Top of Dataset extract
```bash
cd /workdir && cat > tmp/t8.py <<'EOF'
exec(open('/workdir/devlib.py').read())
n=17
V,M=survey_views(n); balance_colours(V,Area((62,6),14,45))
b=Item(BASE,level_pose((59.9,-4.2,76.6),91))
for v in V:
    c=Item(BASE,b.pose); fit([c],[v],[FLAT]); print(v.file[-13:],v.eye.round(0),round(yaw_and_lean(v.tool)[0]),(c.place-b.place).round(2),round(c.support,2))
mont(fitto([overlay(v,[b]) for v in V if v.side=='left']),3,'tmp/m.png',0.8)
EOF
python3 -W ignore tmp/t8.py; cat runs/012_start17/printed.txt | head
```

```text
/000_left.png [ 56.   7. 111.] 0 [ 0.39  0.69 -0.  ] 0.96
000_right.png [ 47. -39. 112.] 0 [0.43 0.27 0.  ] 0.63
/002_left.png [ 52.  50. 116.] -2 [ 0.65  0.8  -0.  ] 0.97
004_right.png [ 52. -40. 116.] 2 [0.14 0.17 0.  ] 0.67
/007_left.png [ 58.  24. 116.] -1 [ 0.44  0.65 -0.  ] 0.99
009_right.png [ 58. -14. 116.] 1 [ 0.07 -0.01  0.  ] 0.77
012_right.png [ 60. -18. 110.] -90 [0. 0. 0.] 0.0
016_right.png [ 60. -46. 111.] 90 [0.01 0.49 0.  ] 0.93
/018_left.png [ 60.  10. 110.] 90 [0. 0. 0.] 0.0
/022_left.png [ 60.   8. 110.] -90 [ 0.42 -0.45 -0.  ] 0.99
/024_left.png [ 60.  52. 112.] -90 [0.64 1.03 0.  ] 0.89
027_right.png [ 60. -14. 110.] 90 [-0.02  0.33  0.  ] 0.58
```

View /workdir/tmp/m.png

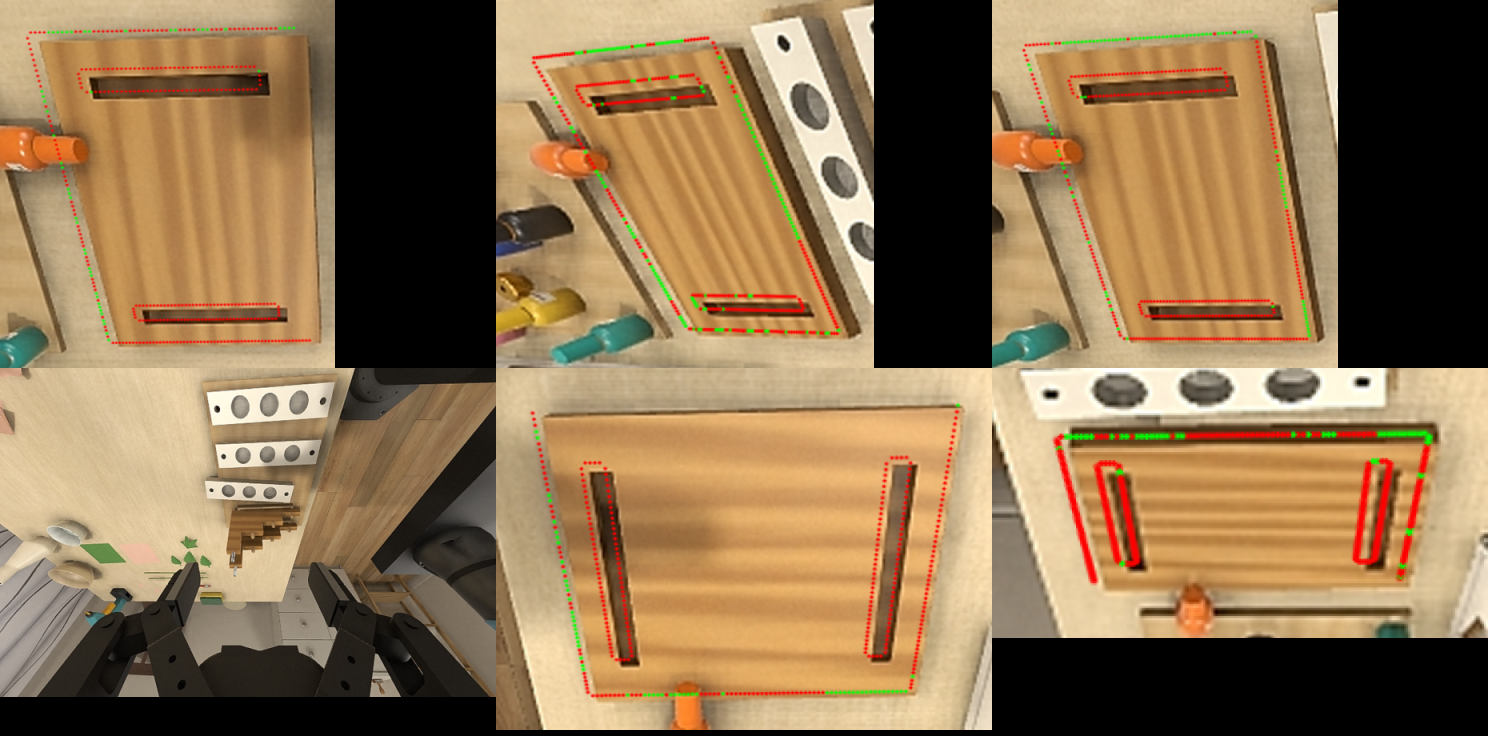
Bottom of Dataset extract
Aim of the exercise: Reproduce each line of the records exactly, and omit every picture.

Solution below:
```bash
cd /workdir && cat > tmp/t8.py <<'EOF'
exec(open('/workdir/devlib.py').read())
n=17
V,M=survey_views(n); balance_colours(V,Area((62,6),14,45))
b=Item(BASE,level_pose((59.9,-4.2,76.6),91))
for v in V:
    c=Item(BASE,b.pose); fit([c],[v],[FLAT]); print(v.file[-13:],v.eye.round(0),round(yaw_and_lean(v.tool)[0]),(c.place-b.place).round(2),round(c.support,2))
mont(fitto([overlay(v,[b]) for v in V if v.side=='left']),3,'tmp/m.png',0.8)
EOF
python3 -W ignore tmp/t8.py; cat runs/012_start17/printed.txt | head
```

```text
/000_left.png [ 56.   7. 111.] 0 [ 0.39  0.69 -0.  ] 0.96
000_right.png [ 47. -39. 112.] 0 [0.43 0.27 0.  ] 0.63
/002_left.png [ 52.  50. 116.] -2 [ 0.65  0.8  -0.  ] 0.97
004_right.png [ 52. -40. 116.] 2 [0.14 0.17 0.  ] 0.67
/007_left.png [ 58.  24. 116.] -1 [ 0.44  0.65 -0.  ] 0.99
009_right.png [ 58. -14. 116.] 1 [ 0.07 -0.01  0.  ] 0.77
012_right.png [ 60. -18. 110.] -90 [0. 0. 0.] 0.0
016_right.png [ 60. -46. 111.] 90 [0.01 0.49 0.  ] 0.93
/018_left.png [ 60.  10. 110.] 90 [0. 0. 0.] 0.0
/022_left.png [ 60.   8. 110.] -90 [ 0.42 -0.45 -0.  ] 0.99
/024_left.png [ 60.  52. 112.] -90 [0.64 1.03 0.  ] 0.89
027_right.png [ 60. -14. 110.] 90 [-0.02  0.33  0.  ] 0.58
```

View /workdir/tmp/m.png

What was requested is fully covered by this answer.